The Herald Bulletin

Afternoon Update

Community

June 19, 2013

Doggone good

Woofer's whips up wholesome treats for dogs

ANDERSON – It all started with a little abandoned dog, lost on the day of a massive snowstorm in January 2009. It was a day that left 12 inches of snow on the ground.

The miniature pinscher was spotted by a customer coming into the Cross Street business that Judy Sells’ husband, Phil, ran at the time.

“He was just sitting outside of our door,” said Judy. “We picked him up and brought him in.” The Anderson couple spent about a month trying to locate the dog’s owner, but fate was at work.

“We’ve had him ever since,” said Judy. “We were adopted by the little min pin.” They called the tiny guy Dobie.

Dobie’s arrival inspired Judy to make treats that he would like but that were also good for him.

“I started making organic and natural cookies for him,” said Judy. “I did a lot of research – what was good for dogs, what they shouldn’t have.”

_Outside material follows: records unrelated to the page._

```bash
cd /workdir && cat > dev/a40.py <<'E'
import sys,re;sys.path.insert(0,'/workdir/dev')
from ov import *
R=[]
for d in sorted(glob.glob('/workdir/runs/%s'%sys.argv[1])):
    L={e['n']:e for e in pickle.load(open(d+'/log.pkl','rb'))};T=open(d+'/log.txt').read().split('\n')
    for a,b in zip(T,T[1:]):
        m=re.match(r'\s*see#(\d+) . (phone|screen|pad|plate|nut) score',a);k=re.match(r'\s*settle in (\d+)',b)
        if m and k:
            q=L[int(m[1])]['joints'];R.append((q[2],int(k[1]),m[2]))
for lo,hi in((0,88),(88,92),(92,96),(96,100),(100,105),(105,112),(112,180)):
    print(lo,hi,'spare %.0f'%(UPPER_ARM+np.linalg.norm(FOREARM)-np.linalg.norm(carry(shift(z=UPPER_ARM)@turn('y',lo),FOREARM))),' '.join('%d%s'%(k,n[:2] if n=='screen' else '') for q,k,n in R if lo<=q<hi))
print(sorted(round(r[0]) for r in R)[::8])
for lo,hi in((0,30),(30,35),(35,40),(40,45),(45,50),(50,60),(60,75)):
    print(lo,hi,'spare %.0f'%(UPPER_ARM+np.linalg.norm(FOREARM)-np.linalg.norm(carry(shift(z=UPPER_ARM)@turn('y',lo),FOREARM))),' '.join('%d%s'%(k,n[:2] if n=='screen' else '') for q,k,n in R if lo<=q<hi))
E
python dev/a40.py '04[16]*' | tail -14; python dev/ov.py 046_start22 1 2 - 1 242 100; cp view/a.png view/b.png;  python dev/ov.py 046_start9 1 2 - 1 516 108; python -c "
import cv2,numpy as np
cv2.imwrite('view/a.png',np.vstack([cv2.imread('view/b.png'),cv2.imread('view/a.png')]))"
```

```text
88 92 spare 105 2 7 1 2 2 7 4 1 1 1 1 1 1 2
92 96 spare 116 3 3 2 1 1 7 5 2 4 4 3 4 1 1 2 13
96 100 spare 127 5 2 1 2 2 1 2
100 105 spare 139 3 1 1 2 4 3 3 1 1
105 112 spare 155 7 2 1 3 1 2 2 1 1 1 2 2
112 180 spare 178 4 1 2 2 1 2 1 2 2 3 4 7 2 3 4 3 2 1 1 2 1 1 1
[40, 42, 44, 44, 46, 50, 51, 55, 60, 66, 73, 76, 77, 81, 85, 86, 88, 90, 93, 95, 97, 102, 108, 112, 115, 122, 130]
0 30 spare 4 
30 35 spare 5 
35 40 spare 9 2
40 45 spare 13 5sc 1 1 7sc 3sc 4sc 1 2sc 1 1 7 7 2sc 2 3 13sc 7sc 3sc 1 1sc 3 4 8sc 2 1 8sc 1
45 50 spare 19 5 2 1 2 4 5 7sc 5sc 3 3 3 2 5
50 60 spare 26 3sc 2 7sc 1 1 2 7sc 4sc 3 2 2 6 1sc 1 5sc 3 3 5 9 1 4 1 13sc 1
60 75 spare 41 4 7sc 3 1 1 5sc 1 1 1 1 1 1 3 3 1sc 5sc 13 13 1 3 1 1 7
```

She discovered that some tasty items like peanut butter, carob, white chocolate, cheese, oatmeal and flax seed were good for dogs. On the other hand, things like raisins, grapes, onions, macadamia and chocolate are not.

“I would take free ones around the neighborhood,” said Judy. The local dogs became her official taste-testers. “It just snowballed from there.”

Four years later, Judy has a successful small business called “Woofer’s Biscuit Bakery.” She makes and sells about nine varieties of dog ‘cookies.’ They are all home-baked, and made from organic, natural ingredients with no wheat, no corn, no soy and no added sugar. Although she makes them for dogs, Judy noted, “They’re all human consumable.”

Judy sells her goodies at various events, including the Pendleton Farmers Market where dogs are drawn as if by magnets to the Woofer’s booth. “I have lots of repeat doggies.”